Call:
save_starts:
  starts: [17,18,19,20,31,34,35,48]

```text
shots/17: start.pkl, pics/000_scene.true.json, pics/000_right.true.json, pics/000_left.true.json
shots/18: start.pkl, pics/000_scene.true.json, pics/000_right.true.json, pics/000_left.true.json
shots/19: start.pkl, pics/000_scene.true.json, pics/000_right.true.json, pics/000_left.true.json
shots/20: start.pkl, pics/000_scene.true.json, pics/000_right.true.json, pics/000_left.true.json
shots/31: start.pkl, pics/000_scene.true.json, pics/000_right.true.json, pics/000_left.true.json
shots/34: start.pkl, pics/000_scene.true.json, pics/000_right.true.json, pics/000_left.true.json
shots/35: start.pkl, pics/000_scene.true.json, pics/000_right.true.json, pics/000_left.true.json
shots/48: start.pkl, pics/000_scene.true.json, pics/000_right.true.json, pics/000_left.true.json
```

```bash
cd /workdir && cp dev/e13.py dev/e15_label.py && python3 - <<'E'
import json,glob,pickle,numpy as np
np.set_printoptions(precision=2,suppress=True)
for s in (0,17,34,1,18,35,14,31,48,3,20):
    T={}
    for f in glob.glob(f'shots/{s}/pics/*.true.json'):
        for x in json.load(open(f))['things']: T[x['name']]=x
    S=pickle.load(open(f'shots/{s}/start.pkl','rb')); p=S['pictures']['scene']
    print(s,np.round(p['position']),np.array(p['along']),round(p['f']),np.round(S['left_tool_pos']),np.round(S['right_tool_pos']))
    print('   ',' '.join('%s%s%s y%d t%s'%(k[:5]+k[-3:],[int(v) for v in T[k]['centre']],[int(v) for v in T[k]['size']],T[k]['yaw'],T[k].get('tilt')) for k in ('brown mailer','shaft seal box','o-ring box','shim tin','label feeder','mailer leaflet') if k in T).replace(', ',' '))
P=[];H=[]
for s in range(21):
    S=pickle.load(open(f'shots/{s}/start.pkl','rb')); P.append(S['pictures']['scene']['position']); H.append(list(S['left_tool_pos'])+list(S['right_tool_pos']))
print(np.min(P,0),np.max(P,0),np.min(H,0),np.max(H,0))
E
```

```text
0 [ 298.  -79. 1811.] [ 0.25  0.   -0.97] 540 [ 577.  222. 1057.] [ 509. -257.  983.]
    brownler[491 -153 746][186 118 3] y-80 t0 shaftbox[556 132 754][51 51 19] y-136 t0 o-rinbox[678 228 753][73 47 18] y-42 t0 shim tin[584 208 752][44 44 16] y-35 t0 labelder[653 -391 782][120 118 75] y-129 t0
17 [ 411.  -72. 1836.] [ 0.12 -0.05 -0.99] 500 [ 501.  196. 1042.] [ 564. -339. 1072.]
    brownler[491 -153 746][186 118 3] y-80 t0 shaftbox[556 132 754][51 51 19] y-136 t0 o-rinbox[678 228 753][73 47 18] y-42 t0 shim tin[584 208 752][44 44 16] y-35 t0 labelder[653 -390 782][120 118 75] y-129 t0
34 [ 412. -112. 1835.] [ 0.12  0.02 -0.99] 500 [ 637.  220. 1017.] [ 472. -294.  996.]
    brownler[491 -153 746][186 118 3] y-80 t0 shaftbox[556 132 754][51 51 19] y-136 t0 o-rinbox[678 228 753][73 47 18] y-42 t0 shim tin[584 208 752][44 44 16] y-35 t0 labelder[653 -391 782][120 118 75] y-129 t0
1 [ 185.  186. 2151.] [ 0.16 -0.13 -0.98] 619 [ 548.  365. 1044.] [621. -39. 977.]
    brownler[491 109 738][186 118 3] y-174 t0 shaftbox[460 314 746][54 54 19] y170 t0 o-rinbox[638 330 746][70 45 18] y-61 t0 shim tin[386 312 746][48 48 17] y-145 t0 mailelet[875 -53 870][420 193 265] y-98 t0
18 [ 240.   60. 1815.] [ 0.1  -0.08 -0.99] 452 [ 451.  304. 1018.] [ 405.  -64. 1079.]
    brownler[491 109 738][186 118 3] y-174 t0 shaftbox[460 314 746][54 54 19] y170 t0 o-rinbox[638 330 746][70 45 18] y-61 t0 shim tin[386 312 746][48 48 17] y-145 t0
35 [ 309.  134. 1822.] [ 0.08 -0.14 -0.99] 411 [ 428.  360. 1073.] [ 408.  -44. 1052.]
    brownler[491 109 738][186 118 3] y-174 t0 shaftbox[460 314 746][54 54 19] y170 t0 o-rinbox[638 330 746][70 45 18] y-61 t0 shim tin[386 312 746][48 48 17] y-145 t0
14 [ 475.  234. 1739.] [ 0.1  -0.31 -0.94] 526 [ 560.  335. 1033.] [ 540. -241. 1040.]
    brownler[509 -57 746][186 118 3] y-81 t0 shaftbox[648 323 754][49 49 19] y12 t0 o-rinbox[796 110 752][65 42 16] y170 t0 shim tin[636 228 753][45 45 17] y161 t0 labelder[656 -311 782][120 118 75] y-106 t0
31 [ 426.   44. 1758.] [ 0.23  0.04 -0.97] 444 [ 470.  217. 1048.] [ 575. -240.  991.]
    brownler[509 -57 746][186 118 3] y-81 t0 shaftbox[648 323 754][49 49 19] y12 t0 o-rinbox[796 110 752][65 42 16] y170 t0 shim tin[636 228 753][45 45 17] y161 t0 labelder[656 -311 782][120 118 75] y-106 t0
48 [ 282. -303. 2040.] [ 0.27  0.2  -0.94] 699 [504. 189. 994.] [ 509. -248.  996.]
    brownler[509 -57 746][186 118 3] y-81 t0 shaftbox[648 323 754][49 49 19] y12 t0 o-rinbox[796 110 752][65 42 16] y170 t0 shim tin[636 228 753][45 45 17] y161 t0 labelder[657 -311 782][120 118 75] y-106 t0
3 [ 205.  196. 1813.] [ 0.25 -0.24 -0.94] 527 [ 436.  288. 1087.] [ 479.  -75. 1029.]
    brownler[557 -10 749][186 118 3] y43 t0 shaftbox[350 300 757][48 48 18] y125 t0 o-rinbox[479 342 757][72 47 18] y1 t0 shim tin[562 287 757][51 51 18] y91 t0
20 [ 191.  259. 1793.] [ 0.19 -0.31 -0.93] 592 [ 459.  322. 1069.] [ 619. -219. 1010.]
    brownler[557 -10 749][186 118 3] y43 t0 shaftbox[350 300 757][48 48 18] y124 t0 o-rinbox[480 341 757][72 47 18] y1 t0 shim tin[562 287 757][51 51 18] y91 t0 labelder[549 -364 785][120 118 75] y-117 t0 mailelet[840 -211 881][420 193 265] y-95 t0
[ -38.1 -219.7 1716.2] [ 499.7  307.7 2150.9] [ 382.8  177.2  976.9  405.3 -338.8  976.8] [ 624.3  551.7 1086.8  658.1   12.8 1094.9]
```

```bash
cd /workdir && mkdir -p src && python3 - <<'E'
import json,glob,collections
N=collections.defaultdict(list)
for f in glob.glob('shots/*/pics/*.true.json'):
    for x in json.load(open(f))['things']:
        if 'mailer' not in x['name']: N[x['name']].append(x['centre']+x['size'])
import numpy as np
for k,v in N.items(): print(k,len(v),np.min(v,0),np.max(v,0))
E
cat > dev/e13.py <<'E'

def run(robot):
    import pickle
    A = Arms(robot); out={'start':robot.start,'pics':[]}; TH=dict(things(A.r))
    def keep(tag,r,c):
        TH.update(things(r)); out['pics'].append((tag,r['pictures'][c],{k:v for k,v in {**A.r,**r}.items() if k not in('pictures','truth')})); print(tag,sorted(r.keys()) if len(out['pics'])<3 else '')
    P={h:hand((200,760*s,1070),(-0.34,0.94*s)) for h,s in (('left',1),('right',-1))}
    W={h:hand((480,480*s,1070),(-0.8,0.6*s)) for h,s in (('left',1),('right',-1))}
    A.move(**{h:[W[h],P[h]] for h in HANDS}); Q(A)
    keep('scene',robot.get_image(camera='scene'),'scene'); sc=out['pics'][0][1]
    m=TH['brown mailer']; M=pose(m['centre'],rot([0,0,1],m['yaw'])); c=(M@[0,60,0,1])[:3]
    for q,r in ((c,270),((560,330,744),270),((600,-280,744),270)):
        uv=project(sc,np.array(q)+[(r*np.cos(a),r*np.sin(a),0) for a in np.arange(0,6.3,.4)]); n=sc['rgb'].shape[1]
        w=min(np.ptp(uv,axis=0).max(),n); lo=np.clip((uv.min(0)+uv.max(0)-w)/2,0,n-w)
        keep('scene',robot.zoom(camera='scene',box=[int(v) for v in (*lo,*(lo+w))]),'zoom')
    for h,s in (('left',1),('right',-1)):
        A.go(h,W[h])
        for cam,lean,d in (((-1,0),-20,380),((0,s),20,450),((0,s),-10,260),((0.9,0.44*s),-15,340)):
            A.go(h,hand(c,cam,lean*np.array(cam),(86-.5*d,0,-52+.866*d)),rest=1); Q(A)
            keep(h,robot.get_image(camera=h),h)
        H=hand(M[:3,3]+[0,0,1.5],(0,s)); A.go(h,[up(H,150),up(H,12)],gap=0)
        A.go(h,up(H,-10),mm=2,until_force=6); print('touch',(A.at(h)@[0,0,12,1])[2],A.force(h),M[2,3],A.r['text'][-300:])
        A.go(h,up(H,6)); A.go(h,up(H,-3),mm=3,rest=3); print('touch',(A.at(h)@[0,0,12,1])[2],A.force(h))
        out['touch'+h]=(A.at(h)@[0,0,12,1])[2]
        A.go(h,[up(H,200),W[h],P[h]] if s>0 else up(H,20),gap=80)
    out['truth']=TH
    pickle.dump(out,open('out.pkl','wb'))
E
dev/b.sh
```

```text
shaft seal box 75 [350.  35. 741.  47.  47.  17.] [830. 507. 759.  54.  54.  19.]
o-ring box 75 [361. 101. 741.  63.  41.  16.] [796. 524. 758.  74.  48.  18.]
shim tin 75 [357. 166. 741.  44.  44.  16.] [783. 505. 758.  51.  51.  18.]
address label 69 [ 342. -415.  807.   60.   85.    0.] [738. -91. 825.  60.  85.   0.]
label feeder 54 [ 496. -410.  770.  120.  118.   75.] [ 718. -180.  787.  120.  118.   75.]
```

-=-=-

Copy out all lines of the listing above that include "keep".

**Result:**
    def keep(tag,r,c):
    keep('scene',robot.get_image(camera='scene'),'scene'); sc=out['pics'][0][1]
        keep('scene',robot.zoom(camera='scene',box=[int(v) for v in (*lo,*(lo+w))]),'zoom')
            keep(h,robot.get_image(camera=h),h)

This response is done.